COVID-19 data accuracy would be unacceptable in the business world
If IBM managed data as ineptly as many state-run medical operations are currently doing during this COVID-19 panic-demic, it would have gone out of business years ago.
IBM is a company that deals with a lot of data, and it works hard to get those data right, harder than any company I've ever observed. If I've learned anything from my years with IBM, getting the data right is a hard job. IBM has spent years perfecting methods for getting data right, from validating the source data to guaranteeing it processes those data with no corrupting influences. Why? It affects every business element of the company, and more importantly, it ensures that when IBM publishes its business results, those results are accurate and believable.
How does IBM do this? As a business, IBM has a large number of processes that make the company hum. These business processes all have designated business process owners who manage them and are responsible for their compliance with standards. Those not familiar with how a business process is constructed, think of it as a series of steps to get work done. These business process steps are enabled by computing technology that collects and processes data. Every business process within IBM has to pass an information processing audit. If changes are introduced to any process, it has to be re-audited. I have been through a lot of these audits, and they are rigorous and brutally honest. IBM calls this data compliance program "Application Systems Control and Auditability" (ASCA). Its role is to ascertain and certify that the IBM Corporation's information assets are protected, and that’s why you never hear about IBM's information systems being compromised.
As an observer, a veteran of rigorous data collection and management methods, I'm watching the COVID-19 goat rodeo being executed by many different states' health organizations. From my perspective, this is what I see: no auditing of the source data, no protection of the data from corrupting influences, no named owners of any of the processes involved. There's no guarantee that any of the data the public and policymakers are using is accurate. I would submit when news media and social media folks turn up one problem after another, from miscategorization of what qualifies as a COVID-19 death to over-counting, the numbers are worthless. In the IBM world, this would be unacceptable, but I guess in the world of government, it's good enough for government work.

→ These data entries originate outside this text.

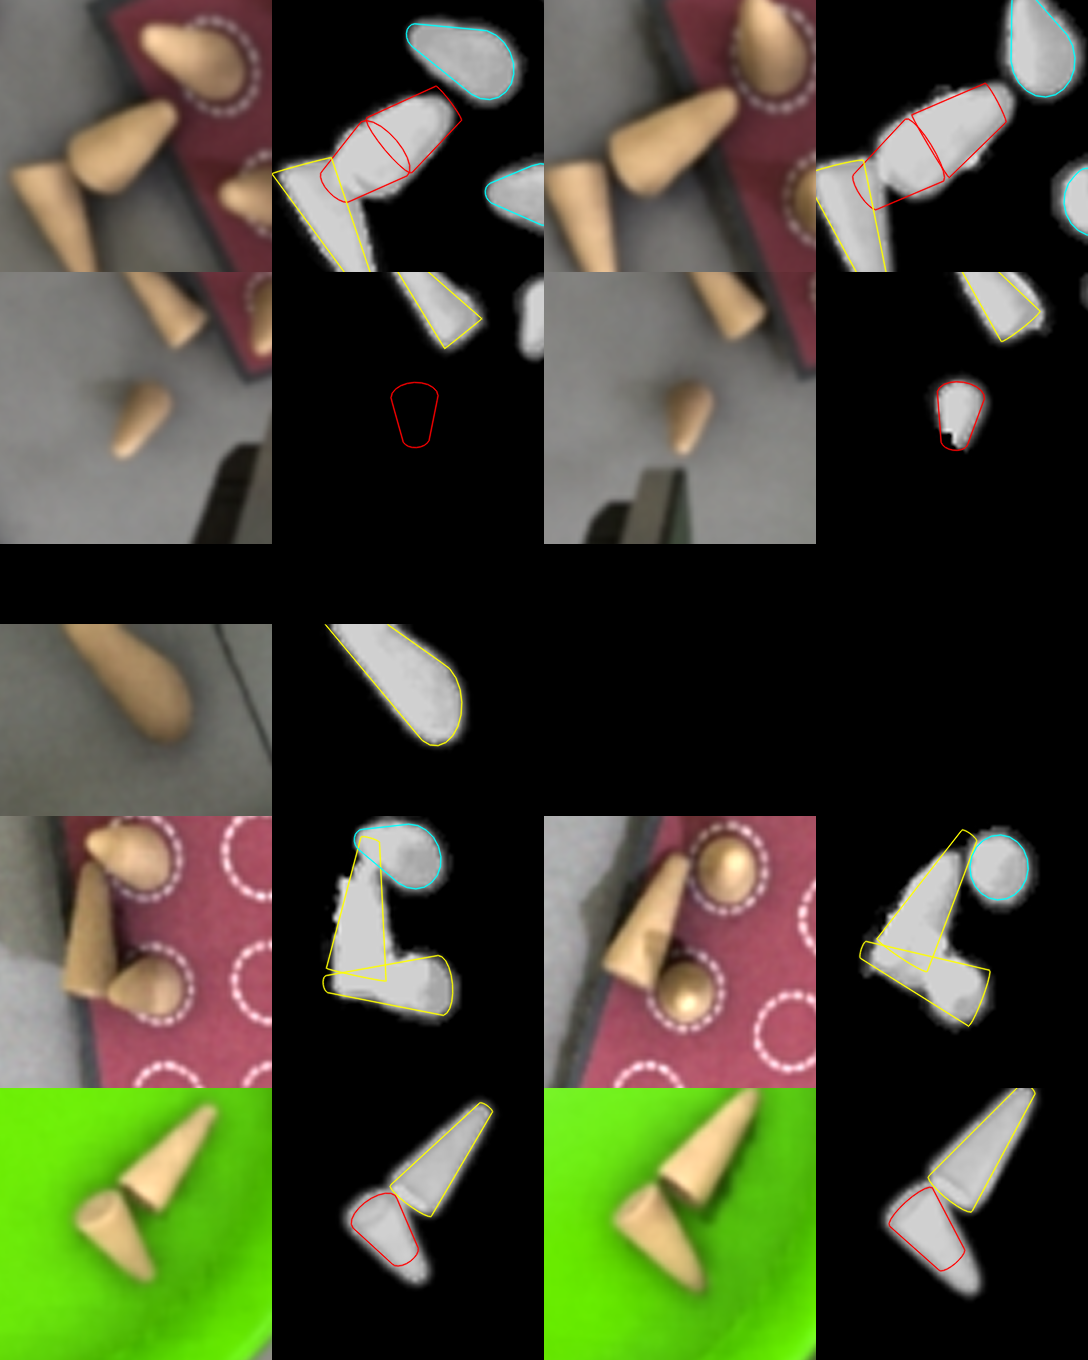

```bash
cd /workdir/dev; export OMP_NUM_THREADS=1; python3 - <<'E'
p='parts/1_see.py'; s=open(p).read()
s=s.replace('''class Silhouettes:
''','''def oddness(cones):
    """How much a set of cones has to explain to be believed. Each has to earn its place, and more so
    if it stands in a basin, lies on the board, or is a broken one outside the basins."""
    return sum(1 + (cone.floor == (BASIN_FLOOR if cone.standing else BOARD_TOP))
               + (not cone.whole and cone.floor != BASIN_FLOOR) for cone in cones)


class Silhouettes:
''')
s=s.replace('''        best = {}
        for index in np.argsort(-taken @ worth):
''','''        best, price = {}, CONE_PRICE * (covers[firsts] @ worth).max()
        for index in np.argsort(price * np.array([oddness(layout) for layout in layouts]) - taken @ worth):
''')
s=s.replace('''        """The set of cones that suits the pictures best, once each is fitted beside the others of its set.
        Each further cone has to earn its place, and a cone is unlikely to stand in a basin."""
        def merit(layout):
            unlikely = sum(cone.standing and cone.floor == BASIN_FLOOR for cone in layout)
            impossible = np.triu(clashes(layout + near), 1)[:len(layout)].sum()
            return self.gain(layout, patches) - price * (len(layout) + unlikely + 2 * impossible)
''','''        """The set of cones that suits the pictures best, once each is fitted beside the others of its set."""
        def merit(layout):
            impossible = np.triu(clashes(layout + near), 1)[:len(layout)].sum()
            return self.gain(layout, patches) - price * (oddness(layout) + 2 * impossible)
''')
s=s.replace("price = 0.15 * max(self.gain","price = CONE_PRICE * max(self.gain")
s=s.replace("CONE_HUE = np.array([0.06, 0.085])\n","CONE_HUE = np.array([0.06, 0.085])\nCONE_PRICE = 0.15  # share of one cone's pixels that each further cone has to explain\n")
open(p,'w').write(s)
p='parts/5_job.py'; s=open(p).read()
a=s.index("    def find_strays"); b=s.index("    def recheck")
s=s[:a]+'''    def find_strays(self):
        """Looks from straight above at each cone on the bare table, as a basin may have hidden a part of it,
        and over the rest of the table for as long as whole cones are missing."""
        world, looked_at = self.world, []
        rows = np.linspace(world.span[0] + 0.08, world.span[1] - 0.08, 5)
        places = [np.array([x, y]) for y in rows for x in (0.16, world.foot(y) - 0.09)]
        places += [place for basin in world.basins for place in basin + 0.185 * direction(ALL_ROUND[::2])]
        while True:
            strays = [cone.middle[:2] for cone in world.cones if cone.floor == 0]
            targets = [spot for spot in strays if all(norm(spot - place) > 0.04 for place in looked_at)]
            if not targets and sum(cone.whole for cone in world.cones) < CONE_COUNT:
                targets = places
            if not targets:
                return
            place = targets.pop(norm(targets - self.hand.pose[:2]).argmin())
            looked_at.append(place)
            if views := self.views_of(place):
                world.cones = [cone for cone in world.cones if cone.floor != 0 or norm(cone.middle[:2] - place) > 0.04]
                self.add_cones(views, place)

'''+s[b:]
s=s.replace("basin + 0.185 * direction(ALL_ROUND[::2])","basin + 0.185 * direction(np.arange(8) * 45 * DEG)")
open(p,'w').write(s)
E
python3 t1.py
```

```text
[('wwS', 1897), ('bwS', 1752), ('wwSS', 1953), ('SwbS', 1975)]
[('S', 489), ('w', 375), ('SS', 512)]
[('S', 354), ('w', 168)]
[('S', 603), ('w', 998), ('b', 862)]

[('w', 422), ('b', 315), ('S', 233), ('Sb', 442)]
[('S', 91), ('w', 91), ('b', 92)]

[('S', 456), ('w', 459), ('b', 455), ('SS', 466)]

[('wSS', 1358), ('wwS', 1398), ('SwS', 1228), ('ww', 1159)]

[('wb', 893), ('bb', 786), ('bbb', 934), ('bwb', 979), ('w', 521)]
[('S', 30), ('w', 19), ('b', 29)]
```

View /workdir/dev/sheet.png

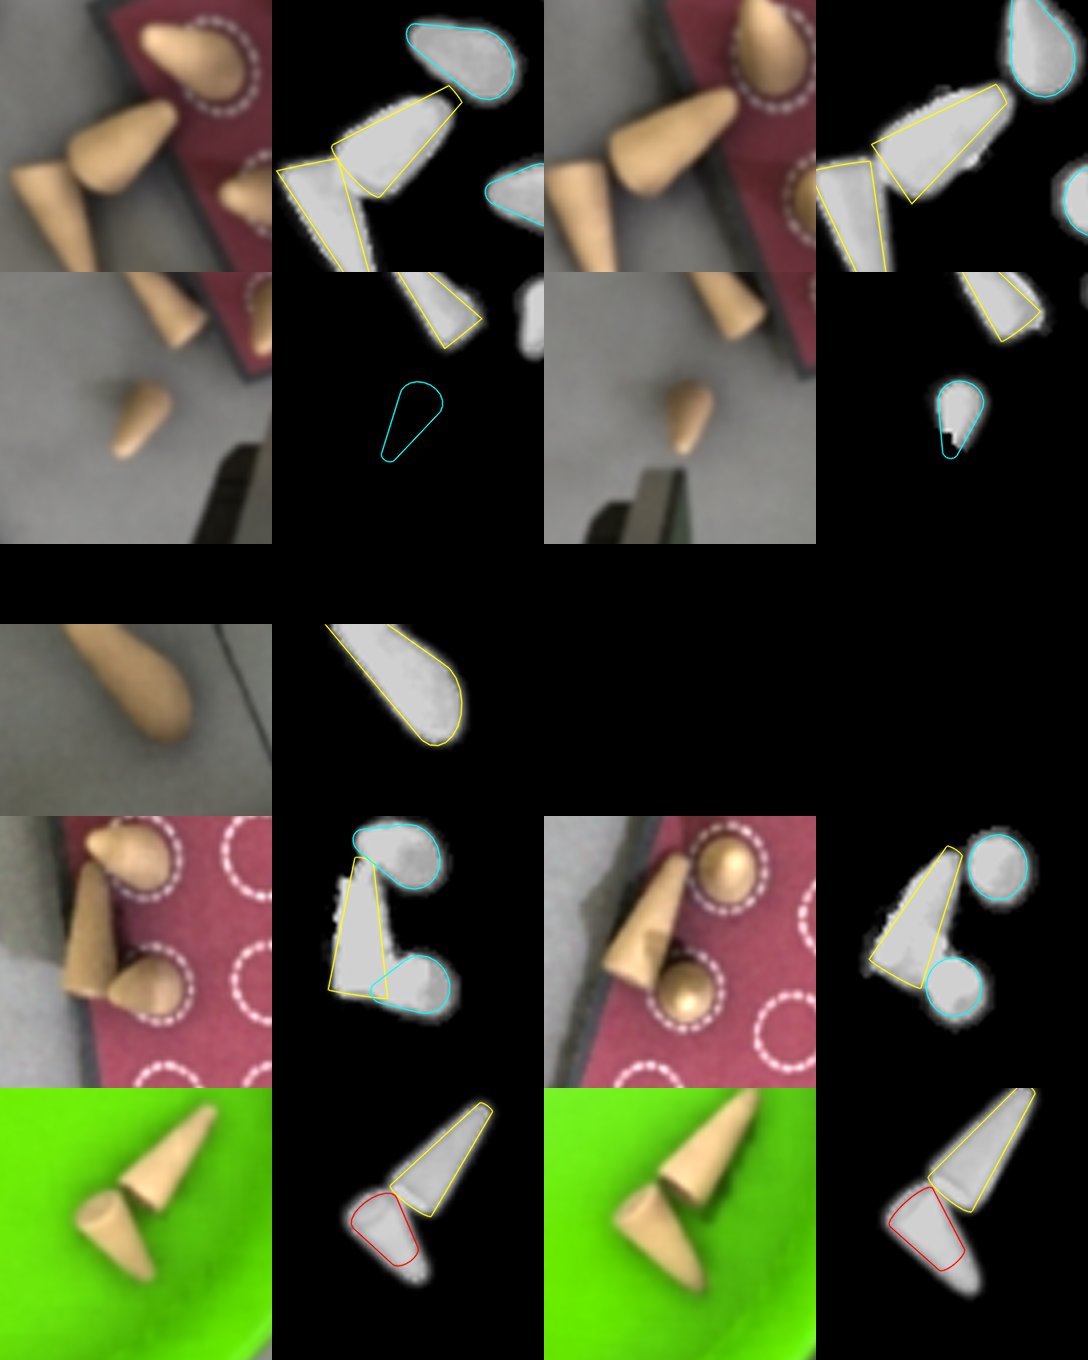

It would seem that many states weren't ready for processing data needed for making critical medical and health policy decisions during an epidemic. I also suspect they have rudimentary analytical programs for crunching this data. I'm guessing once this panic-demic is over, the data collected will hit the circular file if manually compiled, and the bit-bucket if digitally stored.
J.H. Capron is an author and writer living in the Hudson Valley of N.Y. and has worked with information processing systems since the punch card days.